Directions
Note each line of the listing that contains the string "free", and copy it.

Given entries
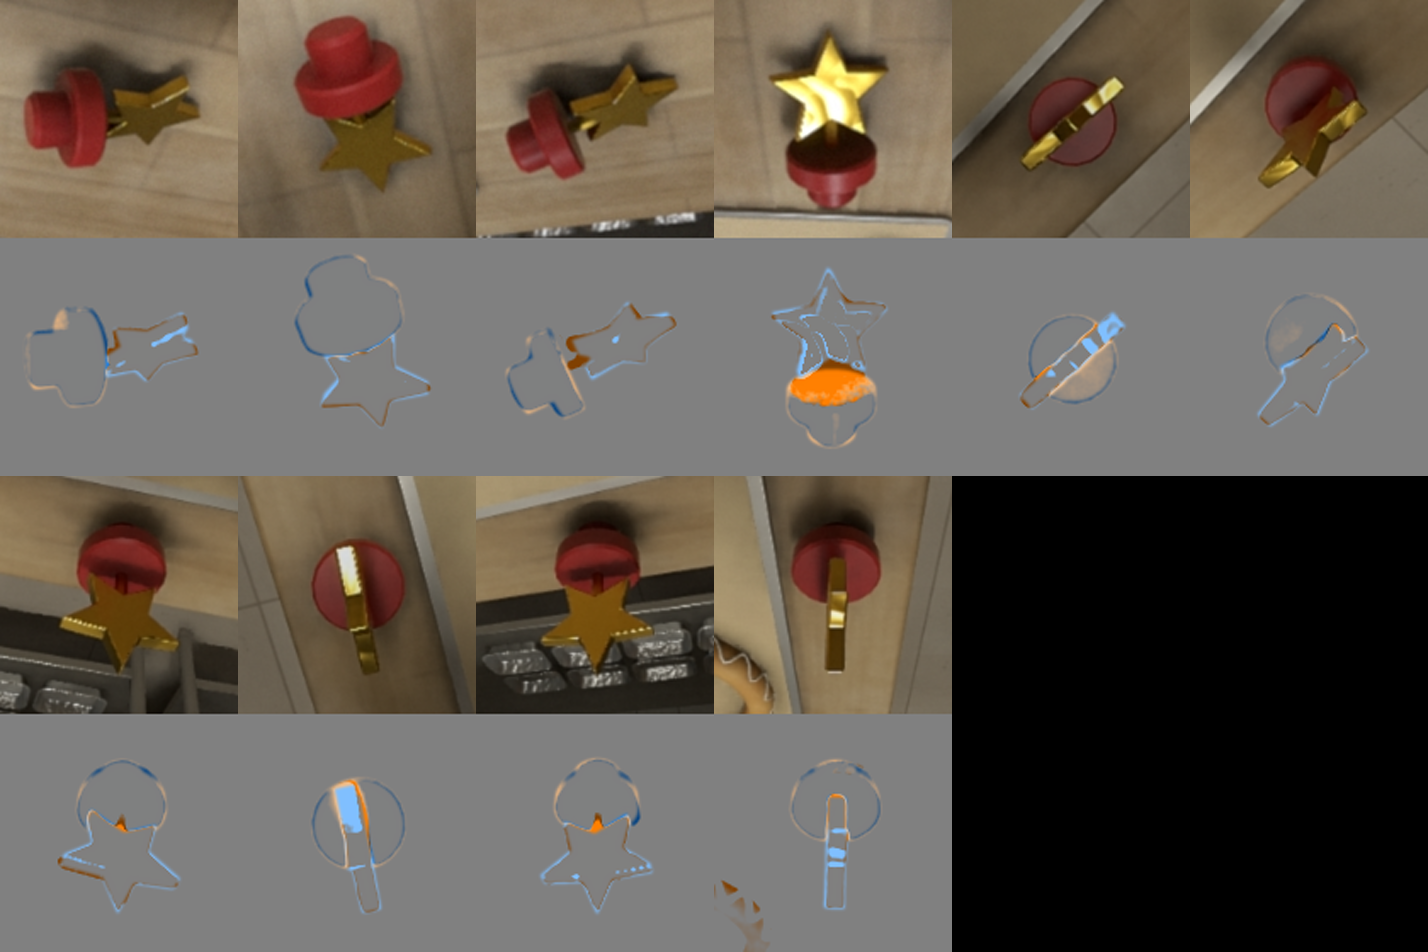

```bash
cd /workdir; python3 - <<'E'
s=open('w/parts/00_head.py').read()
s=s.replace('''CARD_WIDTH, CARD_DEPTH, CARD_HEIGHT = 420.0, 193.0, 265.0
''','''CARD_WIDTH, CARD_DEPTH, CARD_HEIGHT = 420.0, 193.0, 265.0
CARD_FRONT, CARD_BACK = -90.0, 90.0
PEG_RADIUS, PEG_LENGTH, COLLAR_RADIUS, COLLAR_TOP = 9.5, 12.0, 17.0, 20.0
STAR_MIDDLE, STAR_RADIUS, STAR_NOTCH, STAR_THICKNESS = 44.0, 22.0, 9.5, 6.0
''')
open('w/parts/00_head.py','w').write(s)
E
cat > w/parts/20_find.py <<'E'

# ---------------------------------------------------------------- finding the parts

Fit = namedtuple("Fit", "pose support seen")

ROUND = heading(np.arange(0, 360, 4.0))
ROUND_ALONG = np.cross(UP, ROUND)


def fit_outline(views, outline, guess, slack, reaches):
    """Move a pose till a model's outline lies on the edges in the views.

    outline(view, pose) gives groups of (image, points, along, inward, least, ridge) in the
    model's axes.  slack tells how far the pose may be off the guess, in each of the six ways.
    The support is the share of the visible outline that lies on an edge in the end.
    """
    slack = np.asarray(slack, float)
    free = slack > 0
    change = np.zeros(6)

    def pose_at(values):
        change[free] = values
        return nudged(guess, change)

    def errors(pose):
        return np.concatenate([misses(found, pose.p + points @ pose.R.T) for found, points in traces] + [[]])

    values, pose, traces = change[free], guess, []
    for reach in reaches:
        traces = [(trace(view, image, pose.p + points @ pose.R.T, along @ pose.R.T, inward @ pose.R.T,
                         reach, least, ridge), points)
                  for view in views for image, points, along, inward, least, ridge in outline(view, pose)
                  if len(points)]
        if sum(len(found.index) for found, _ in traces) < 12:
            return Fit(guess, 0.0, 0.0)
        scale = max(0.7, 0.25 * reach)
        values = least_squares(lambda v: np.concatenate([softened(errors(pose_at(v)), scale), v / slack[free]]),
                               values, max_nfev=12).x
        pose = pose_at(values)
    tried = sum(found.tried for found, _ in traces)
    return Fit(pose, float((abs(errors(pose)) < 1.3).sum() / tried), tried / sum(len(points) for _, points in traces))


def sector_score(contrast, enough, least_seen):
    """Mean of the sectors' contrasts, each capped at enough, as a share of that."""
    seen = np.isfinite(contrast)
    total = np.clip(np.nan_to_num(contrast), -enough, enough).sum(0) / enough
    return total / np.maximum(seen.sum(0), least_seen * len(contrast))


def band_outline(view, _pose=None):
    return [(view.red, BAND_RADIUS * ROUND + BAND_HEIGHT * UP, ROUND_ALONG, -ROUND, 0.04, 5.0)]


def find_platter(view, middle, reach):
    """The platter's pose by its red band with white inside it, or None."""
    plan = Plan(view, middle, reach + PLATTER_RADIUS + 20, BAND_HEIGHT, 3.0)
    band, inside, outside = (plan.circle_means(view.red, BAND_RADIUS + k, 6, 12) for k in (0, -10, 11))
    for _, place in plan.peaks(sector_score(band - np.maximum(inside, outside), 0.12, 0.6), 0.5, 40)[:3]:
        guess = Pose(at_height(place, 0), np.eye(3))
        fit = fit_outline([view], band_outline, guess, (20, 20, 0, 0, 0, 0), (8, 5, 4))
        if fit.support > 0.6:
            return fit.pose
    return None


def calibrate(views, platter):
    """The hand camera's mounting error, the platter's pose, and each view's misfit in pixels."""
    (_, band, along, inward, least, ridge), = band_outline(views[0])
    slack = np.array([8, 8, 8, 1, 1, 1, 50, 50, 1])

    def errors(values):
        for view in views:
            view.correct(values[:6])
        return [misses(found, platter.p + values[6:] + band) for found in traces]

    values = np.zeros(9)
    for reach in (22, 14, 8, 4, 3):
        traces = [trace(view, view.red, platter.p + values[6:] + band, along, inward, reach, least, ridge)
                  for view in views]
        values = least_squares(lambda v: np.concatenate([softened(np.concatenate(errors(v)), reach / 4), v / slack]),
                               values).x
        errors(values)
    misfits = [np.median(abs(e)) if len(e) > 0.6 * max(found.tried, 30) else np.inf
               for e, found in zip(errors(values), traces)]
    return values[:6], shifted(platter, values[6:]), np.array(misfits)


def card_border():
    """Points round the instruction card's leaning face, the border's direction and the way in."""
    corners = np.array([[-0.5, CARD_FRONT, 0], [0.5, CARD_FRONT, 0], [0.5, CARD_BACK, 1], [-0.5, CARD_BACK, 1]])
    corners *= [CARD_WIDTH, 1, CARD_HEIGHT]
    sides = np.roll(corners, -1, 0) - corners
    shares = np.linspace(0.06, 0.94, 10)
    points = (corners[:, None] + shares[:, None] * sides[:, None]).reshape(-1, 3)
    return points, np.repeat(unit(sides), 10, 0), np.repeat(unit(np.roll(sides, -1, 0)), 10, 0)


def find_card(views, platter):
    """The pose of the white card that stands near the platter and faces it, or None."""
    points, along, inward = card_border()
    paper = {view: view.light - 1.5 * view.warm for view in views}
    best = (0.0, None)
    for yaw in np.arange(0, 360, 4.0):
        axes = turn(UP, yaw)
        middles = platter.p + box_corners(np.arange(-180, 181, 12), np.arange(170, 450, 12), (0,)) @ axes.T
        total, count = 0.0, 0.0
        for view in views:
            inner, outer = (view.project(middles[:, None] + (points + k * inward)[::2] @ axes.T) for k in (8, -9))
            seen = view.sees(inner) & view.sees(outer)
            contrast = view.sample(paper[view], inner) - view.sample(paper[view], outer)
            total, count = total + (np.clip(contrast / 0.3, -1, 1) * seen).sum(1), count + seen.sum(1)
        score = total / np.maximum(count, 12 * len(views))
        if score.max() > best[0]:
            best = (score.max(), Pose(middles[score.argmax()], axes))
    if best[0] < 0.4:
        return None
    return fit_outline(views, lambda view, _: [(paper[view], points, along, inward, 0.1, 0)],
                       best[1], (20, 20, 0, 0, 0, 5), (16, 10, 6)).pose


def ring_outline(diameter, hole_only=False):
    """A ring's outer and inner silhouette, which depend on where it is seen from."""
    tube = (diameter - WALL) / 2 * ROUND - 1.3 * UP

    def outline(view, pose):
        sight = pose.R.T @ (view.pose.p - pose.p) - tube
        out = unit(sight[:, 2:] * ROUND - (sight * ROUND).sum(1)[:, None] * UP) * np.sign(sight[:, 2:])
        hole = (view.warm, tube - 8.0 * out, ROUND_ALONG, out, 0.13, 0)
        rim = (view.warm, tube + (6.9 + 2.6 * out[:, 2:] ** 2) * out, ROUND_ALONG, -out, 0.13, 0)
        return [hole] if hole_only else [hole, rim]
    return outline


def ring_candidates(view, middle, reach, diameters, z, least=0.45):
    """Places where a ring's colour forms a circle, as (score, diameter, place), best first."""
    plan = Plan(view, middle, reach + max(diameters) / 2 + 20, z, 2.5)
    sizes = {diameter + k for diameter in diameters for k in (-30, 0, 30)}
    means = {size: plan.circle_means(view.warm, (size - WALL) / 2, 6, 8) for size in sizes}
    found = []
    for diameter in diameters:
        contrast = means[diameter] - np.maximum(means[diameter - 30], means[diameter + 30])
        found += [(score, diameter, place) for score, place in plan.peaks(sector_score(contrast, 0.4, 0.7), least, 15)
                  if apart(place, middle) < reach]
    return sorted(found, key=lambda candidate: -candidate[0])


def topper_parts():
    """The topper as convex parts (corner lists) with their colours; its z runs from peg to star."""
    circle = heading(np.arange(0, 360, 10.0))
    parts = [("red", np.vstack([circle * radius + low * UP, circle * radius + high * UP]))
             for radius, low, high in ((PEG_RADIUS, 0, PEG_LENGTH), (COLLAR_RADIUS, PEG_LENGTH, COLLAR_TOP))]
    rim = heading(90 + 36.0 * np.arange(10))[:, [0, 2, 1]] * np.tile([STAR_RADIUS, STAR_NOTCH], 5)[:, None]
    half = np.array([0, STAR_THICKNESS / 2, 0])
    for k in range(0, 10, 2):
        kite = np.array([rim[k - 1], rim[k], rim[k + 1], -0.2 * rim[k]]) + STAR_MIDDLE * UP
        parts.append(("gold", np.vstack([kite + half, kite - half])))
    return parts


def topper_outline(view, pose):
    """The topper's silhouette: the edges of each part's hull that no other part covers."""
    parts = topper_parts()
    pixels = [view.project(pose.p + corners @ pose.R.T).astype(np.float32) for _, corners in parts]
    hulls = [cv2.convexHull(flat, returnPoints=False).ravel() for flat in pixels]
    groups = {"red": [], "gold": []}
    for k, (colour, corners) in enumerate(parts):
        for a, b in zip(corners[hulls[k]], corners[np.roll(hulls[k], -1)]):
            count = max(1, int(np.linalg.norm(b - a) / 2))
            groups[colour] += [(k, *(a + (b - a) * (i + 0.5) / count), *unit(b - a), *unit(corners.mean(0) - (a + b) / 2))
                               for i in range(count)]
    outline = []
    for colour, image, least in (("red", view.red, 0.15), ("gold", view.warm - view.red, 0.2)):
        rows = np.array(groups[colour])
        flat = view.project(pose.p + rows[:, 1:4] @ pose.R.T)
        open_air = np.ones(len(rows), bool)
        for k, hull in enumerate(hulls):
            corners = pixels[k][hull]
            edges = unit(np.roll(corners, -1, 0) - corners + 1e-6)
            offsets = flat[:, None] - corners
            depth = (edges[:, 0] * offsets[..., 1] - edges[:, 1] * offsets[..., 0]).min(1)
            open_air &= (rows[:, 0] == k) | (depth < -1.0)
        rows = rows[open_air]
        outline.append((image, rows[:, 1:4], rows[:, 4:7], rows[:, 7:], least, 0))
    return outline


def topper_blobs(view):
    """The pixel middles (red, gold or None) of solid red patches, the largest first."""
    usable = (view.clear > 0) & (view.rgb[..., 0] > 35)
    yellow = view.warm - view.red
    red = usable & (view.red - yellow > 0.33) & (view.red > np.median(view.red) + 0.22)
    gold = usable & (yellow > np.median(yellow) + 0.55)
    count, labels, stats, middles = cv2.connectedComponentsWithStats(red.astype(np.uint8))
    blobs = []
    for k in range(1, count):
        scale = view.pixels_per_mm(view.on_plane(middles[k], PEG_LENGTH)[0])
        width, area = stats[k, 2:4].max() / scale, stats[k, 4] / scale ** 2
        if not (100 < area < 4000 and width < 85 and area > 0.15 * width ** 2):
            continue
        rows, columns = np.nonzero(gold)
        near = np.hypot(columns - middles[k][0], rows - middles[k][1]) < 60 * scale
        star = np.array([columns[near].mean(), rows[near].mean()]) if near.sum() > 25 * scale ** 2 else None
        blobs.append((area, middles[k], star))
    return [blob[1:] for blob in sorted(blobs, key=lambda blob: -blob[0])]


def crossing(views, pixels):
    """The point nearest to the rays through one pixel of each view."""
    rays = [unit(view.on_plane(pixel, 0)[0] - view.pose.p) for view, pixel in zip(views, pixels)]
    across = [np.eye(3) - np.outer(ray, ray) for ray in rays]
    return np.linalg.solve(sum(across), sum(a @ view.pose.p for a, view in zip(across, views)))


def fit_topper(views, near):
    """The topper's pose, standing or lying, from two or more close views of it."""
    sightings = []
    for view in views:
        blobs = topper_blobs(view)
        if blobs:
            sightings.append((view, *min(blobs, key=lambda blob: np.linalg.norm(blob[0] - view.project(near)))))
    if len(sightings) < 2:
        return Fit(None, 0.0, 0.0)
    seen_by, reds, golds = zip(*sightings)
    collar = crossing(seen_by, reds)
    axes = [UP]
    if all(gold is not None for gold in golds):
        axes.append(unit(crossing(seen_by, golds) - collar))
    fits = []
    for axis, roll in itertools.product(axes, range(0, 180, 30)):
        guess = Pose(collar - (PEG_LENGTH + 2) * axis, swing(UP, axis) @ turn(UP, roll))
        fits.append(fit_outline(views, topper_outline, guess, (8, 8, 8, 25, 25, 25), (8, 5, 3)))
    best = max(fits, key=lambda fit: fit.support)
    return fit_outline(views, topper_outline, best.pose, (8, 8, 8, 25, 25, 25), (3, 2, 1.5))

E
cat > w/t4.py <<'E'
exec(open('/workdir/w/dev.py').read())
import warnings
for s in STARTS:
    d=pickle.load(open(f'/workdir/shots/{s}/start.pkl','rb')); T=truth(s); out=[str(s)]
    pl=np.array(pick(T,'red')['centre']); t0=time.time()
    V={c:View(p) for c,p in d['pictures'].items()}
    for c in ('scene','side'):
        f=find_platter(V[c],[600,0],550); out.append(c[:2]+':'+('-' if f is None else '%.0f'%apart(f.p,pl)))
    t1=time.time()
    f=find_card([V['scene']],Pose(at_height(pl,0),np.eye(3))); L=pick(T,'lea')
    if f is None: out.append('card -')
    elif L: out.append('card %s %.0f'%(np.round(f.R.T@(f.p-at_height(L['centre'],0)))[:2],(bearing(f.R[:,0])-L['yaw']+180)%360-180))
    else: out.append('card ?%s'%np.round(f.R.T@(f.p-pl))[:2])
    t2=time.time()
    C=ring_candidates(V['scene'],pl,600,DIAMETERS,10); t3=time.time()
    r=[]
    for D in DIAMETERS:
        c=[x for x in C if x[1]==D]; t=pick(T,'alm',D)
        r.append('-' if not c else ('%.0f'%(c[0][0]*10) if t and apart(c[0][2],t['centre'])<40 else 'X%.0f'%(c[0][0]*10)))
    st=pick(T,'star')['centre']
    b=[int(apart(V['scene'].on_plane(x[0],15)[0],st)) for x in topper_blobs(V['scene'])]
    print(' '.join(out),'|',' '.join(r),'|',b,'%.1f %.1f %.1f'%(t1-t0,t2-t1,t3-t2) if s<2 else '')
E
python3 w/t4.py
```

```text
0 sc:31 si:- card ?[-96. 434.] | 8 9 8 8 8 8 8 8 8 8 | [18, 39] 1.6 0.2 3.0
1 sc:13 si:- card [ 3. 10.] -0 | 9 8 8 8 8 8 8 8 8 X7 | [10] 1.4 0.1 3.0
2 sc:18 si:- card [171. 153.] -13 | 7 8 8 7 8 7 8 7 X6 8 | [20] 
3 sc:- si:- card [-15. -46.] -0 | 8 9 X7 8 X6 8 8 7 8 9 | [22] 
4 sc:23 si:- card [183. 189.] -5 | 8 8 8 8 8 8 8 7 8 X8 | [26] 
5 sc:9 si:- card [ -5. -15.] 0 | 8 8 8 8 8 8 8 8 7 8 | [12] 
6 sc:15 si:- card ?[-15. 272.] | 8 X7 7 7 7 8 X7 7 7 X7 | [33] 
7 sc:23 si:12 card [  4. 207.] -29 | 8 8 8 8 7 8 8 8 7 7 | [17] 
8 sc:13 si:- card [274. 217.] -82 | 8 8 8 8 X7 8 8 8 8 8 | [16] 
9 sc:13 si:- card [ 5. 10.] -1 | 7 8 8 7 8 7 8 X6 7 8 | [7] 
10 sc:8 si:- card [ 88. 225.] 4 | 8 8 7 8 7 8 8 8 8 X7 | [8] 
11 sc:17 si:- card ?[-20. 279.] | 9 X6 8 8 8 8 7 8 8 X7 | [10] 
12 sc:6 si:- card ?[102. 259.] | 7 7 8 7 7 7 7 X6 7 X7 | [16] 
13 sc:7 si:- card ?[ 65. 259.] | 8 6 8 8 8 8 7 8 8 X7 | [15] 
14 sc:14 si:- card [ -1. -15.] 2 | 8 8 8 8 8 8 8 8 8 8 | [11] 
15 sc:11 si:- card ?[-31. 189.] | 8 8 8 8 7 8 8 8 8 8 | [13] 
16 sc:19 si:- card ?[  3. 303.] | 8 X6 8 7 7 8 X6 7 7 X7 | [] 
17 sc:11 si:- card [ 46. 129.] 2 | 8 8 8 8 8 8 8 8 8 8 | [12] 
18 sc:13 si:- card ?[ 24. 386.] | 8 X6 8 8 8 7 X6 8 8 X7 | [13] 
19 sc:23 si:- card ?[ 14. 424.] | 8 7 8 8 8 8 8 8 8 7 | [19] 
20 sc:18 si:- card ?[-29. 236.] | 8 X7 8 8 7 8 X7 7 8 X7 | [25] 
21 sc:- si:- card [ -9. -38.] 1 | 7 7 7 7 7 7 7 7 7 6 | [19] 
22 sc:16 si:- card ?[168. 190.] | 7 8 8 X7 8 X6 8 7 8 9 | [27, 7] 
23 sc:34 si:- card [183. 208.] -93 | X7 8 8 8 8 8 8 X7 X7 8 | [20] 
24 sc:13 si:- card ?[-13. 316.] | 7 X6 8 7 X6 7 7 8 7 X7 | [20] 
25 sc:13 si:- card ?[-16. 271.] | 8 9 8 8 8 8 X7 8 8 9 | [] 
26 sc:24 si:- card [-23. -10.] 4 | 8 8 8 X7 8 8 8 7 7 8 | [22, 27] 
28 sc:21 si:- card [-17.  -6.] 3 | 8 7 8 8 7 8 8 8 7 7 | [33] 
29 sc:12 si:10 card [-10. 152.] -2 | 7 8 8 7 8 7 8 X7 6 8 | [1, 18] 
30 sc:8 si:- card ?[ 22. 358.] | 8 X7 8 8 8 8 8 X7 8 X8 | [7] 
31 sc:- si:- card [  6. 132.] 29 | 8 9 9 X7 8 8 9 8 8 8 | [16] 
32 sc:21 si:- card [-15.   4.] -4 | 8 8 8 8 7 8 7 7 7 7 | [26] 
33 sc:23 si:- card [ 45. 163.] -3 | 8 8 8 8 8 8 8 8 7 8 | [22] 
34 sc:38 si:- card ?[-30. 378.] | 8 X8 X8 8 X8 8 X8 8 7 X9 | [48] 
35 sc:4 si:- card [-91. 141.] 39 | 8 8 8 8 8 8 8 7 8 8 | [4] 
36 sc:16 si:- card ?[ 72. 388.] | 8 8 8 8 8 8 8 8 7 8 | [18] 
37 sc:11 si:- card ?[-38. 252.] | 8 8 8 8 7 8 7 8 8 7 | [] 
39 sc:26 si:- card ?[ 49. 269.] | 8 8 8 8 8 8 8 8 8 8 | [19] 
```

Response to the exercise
    free = slack > 0
        change[free] = values
    values, pose, traces = change[free], guess, []
        values = least_squares(lambda v: np.concatenate([softened(errors(pose_at(v)), scale), v / slack[free]]),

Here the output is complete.